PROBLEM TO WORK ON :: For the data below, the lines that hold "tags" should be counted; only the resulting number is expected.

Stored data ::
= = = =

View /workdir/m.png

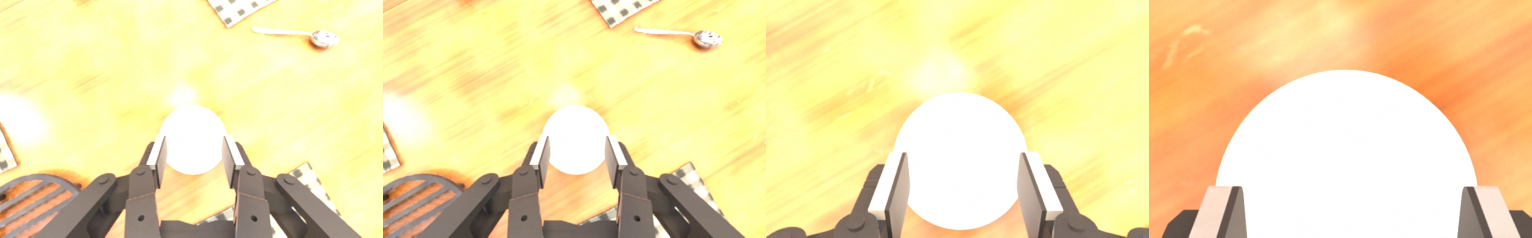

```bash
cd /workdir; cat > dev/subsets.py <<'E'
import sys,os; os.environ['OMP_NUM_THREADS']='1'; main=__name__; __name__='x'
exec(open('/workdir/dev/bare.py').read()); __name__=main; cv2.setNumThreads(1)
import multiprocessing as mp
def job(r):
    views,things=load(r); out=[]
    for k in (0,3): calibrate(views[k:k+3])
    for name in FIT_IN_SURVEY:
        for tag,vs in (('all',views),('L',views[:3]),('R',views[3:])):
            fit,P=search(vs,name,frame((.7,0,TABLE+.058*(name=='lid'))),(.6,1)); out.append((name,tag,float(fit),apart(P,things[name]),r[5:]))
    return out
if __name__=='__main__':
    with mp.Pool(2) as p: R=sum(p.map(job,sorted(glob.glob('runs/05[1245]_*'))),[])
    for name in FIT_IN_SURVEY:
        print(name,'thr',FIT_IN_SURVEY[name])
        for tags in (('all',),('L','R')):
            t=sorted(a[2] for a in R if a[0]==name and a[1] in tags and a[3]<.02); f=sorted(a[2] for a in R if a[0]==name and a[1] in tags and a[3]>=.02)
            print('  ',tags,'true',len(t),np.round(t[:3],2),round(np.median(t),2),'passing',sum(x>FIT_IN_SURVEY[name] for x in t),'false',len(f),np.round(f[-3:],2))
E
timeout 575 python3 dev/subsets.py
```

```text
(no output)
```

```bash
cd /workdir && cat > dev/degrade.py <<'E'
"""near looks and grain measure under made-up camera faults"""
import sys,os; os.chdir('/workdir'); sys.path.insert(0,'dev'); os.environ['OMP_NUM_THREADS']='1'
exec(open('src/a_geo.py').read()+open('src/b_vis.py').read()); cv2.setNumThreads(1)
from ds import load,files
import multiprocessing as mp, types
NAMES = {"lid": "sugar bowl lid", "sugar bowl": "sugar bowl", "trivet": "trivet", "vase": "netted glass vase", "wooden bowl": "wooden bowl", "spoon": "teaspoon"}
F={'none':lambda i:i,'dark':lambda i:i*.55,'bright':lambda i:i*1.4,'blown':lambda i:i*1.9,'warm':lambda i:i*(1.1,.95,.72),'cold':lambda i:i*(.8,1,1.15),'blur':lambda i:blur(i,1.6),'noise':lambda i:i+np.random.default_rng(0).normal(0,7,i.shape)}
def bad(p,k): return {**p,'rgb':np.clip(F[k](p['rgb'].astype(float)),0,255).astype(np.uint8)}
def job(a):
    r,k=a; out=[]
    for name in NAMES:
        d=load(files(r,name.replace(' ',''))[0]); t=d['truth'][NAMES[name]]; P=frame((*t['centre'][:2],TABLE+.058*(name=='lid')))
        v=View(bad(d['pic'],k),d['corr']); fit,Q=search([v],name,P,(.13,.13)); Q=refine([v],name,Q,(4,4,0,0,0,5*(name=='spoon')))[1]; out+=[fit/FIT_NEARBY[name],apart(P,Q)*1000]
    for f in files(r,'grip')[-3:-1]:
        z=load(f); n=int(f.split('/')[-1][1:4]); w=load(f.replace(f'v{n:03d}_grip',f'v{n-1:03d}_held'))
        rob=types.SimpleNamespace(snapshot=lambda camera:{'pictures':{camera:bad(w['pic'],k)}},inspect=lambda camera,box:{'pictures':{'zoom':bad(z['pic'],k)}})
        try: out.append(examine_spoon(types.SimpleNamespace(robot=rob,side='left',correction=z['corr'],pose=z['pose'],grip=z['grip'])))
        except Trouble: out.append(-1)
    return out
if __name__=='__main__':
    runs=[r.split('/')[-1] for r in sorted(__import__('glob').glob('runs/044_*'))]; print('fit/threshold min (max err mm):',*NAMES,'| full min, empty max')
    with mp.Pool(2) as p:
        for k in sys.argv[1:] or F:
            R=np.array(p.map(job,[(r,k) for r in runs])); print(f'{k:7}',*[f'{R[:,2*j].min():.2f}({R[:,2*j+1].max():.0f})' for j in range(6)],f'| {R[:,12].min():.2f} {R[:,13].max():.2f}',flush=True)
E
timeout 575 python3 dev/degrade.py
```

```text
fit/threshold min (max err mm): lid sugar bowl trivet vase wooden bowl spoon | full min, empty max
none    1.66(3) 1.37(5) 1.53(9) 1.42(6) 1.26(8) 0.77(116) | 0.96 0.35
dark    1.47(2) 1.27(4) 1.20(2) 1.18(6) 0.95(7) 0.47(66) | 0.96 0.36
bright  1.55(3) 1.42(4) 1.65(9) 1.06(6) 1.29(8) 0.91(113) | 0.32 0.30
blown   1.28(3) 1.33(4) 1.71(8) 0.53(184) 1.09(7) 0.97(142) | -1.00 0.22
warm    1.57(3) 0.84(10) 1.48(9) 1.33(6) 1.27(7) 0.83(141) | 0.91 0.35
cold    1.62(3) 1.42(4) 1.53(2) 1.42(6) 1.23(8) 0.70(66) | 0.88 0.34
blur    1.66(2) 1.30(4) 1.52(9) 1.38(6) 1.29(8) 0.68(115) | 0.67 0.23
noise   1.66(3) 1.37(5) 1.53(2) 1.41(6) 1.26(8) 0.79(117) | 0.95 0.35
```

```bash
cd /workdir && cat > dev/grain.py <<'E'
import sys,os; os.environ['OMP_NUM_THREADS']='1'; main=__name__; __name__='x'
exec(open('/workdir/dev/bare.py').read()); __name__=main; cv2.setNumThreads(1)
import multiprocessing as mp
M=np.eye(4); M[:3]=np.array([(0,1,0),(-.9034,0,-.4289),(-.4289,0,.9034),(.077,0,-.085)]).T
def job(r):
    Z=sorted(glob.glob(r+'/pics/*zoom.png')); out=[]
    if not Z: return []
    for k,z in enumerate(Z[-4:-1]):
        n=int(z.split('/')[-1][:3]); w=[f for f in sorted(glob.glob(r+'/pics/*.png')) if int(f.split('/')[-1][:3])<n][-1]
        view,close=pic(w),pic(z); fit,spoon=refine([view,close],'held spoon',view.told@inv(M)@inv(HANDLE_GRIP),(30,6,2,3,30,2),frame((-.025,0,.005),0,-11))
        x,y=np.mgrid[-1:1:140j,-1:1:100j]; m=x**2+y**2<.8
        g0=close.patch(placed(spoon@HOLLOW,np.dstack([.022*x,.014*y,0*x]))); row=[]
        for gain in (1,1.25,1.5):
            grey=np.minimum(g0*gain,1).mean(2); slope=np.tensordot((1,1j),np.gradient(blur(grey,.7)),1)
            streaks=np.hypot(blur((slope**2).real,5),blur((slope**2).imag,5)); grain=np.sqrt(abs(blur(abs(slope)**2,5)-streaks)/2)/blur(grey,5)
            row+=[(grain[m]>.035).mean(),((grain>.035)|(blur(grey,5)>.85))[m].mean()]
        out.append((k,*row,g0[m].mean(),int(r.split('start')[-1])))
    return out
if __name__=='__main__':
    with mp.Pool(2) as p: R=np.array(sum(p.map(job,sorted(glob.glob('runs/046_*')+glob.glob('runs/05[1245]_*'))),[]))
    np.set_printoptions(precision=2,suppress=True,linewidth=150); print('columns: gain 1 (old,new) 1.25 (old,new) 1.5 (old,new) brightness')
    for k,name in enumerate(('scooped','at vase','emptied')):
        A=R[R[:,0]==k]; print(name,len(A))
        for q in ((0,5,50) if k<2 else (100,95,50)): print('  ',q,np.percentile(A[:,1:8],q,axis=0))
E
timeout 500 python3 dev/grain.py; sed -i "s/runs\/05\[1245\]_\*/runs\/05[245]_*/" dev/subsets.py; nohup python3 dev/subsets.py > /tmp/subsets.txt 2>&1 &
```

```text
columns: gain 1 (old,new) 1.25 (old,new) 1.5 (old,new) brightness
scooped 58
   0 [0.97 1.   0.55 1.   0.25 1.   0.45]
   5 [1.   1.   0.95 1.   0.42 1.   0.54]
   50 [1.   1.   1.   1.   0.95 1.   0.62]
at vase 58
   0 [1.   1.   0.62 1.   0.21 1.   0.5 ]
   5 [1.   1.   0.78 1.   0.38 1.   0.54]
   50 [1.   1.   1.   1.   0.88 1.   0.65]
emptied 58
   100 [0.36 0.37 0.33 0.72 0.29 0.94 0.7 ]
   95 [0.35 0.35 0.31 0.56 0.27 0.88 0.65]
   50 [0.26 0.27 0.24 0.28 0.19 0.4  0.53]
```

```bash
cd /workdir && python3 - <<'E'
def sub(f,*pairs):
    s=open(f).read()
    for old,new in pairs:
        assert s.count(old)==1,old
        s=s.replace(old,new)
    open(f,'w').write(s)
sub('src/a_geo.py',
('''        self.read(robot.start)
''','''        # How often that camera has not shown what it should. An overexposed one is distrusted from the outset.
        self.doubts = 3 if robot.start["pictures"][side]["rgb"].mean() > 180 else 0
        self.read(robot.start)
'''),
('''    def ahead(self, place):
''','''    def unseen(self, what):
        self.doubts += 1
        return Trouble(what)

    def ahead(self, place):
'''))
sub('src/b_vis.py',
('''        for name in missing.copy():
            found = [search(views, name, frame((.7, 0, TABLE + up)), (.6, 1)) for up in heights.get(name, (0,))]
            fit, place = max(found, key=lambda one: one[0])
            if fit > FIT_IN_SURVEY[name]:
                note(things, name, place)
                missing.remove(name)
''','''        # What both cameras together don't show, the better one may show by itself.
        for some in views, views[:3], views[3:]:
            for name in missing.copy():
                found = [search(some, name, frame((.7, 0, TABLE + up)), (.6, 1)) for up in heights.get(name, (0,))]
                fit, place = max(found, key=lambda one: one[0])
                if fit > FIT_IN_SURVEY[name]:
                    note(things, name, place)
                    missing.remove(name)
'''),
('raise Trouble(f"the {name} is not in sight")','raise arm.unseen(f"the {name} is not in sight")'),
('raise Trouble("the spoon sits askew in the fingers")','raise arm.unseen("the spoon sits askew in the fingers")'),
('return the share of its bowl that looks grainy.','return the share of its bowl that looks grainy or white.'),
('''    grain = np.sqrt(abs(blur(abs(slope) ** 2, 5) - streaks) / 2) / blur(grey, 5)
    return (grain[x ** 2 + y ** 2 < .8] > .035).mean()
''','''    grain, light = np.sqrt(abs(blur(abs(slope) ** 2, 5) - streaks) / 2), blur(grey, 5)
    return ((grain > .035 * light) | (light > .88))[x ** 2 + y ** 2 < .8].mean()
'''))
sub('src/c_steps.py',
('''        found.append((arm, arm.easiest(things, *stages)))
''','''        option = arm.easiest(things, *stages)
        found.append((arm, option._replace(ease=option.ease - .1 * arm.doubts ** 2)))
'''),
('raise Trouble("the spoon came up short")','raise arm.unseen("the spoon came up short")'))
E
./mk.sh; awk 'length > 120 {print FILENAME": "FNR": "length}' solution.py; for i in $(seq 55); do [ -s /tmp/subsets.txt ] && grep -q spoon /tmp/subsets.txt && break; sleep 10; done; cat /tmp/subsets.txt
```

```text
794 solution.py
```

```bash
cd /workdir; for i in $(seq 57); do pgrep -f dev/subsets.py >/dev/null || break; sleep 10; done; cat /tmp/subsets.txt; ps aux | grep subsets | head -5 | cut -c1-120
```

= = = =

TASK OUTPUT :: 3